Это лето — которое прошло и закончилось, и теперь заметалось ворохом пожелтелой листвы, и уже даже засыпалось ранним снегом — было первым летом, которое молодая семья прожила в дачном домике. А не в палатке рядом.

Молодой глава семьи вкалывал и торопился. Ему помогал младший брат. И ещё регулярно приезжала из города бригада рабочих на грузовике. И потом — уже после бригады квалифицированных рабочих — на разные доделки-подработки приглашались мужчины и парни из ближайшей деревни.

Задействовалась даже дочка-школьница: доски подтащить, побыть грузиком у двуручной пилы — крепко вцепившись обеими руками в ручку пилы со своей стороны.

— Да папа, да нам полезно так, это тоже как тренировка, циклическая, понимаешь? Тренер нам даже похожие упражнения со жгутом советовал дома делать, по выходным, дополнительно, — уверяла дочка папу.

— Ну, ладно, — строго согласился отец, — только держись крепко и руки не отпускай. А захочешь отпустить — сначала мне скажи. И я сразу остановлюсь. Поняла?

И так они много досок распилили, на нужные размеры, за предыдущее лето.

И вот — у них своя дача! А на даче — собственный домик! Двухэтажный.

Мама всё лето была очень любезна и улыбчива со всеми соседями.

Многие соседские семьи — старше, уже взрослые дети, а у кого-то и внуки есть.

И дачники — охотно останавливались поздороваться с приветливой соседкой и перекинуться парой слов про дачные дела: и встретив на улочке, и — даже увидев в саду близ калитки, проходя мимо их совсем невысокого и, скорее, символического забора — как у всех.

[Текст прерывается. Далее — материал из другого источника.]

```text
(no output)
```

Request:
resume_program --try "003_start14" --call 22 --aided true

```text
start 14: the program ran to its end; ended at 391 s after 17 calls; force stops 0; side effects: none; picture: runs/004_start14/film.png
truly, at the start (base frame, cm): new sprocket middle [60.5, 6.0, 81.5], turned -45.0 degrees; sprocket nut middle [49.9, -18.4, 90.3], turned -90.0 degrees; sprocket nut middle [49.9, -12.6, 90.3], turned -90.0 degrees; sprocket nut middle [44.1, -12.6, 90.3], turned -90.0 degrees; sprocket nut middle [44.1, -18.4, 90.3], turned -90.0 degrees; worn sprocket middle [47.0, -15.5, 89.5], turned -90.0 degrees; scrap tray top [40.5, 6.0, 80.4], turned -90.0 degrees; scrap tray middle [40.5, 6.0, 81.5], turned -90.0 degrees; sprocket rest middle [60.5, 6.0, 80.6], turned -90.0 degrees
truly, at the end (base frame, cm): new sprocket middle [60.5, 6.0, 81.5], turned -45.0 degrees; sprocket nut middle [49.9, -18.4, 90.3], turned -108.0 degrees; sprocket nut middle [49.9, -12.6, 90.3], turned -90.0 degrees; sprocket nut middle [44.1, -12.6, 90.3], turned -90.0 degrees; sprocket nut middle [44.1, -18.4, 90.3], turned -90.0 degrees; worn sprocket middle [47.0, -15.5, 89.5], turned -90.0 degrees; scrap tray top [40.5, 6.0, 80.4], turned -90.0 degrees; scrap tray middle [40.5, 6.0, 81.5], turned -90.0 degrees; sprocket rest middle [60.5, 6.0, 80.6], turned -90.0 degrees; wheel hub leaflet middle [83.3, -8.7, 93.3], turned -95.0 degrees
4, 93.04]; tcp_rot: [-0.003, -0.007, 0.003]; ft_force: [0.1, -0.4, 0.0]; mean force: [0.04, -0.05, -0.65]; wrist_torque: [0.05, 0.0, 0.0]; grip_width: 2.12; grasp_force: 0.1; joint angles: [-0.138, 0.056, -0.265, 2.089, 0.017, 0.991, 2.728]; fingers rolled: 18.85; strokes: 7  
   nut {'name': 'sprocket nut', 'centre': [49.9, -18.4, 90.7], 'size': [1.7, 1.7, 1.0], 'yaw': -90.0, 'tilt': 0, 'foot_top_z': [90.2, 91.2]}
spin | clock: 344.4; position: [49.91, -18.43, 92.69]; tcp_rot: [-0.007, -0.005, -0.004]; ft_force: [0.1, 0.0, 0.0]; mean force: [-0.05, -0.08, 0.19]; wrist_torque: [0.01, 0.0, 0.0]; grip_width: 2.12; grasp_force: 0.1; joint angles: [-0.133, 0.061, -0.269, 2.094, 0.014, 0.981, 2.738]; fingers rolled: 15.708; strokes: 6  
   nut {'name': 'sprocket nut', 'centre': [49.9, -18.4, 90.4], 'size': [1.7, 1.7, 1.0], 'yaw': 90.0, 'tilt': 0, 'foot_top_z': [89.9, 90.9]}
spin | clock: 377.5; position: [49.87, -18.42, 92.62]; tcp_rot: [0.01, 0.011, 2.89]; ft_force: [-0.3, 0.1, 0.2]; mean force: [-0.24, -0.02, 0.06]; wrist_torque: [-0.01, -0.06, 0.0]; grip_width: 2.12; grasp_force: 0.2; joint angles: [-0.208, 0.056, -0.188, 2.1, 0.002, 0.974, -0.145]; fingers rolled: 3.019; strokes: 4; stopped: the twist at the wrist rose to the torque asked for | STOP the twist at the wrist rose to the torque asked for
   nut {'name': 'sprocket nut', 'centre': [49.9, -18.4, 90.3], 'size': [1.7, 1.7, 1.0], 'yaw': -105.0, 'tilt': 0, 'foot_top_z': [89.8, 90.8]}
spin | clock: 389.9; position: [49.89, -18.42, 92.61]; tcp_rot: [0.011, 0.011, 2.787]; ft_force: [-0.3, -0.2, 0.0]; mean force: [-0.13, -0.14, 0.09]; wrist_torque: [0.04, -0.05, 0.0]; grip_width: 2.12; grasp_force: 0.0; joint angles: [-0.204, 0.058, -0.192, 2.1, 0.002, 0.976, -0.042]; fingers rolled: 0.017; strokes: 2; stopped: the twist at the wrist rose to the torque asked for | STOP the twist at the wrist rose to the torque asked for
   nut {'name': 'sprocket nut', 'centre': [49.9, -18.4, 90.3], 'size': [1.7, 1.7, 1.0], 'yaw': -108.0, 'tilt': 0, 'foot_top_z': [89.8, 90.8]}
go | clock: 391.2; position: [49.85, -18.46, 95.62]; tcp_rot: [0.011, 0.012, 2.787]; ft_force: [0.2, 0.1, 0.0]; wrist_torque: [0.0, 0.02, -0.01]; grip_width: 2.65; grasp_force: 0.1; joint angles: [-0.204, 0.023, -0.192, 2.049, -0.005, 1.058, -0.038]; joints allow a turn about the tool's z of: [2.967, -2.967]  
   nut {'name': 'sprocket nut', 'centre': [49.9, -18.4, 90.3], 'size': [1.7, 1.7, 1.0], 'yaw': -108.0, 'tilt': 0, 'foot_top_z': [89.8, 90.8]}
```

Да и зачем тут — глухие заборы? Ведь все свои.

Всё равно все друг про друга всё узнают…

Лето прошло… Облетела с деревьев листва. Стало всё голо…

То, что летом пряталось под зелёными разросшимися деревьями, за пышными кустами, скрывалось среди пёстрых разноцветных цветов — теперь вдруг обнажалось…

И обнажилось совсем.

Внучка не верила своим ушам.

Сначала, когда бабушка вкратце рассказала маме о том, что заболела, лежит, приходил врач, — внучка слушала спокойно и отстранённо. Да и — не дело это, детям изо всех сил вслушиваться во взрослые разговоры. Потому внучка очень-то и не вслушивалась. Так, разве что, краем уха.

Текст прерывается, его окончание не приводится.